Many remember Queen Elizabeth II's mother as an affectionate parent who patiently, cheerfully stood by her daughter through thick and thin. But the life of Queen Elizabeth the Queen Mother was a lot more colorful than most people knew. Both as a queen in her own right and eventually as a royal mother, Elizabeth became one of the most beloved - yet polarizing - Windsors in history.
Born on August 4, 1900, Elizabeth Bowes-Lyon was a member of one of Scotland's most illustrious noble families. In 1923, she married Prince Albert, second son of King George V. But when Albert's older brother abdicated the throne to marry the love of his life, the royal spotlight pivoted to Bowes-Lyon and her husband.
Suddenly, the fate of the monarchy rested on their shoulders, and they became King George VI and Queen Elizabeth of Great Britain. After leading the country through World War II, George VI tragically died in 1952, and Bowes-Lyon went from the Queen to the Queen Mother, as her eldest daughter inherited the throne and became Queen Elizabeth II.
Though remembered as a grandmotherly figure to the United Kingdom, Bowes-Lyon wasn't always the cheery, loyal, and steady royal mum of popular imagination. In fact, her biography revealed a far more interesting - and controversial - story that has earned her both fans and detractors.
Queen Elizabeth II tossed back no less than four boozy drinks a day - and she picked up the habit from her mother. The Queen Mother would have her first drink early in the day, and kept going until bedtime. According to her former equerry, it wasn't unusual for her to have more than six drinks a day.
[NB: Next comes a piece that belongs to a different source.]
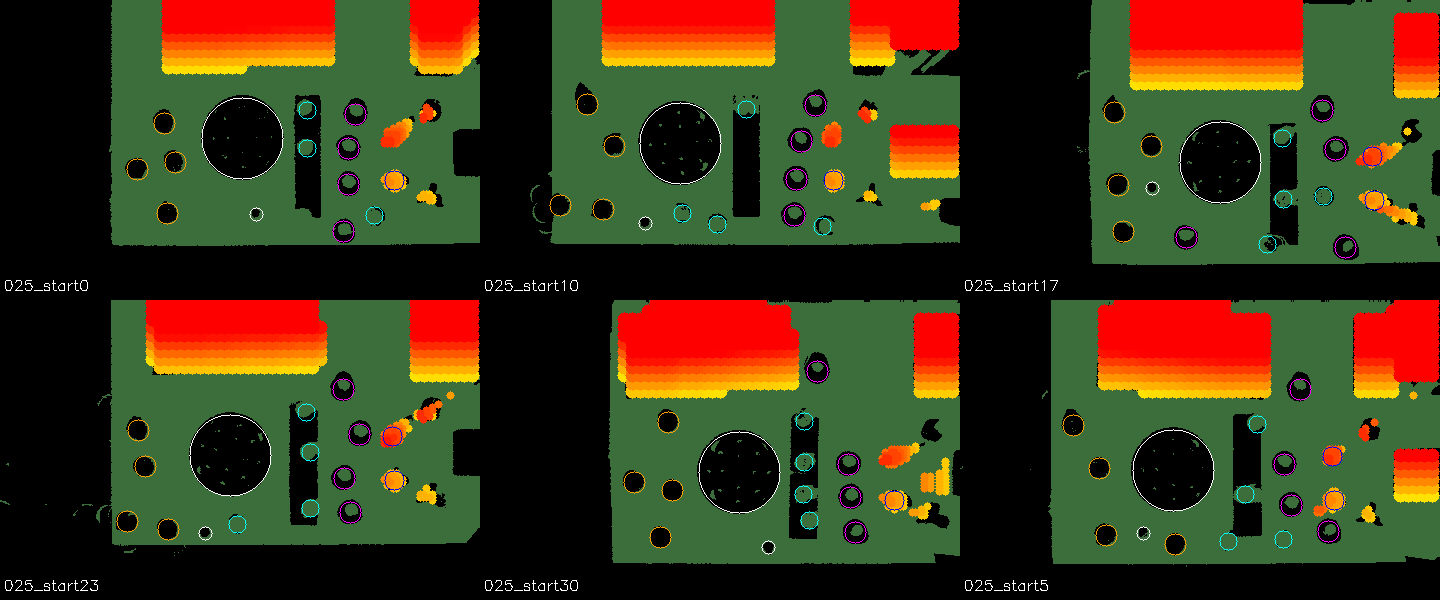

She was especially a fan of red wines, and one of her favorite drinks was Dubonnet and gin. Her heavy drinking did not take a significant toll on her health, however, since she lived to the ripe old age of 101.
When the Queen Mother was an infant, Great Britain boasted an enormous empire built on institutionalized racism. This, coupled with the fact a racist worldview still heavily shaped the era, makes it not entirely surprising she privately held prejudiced views.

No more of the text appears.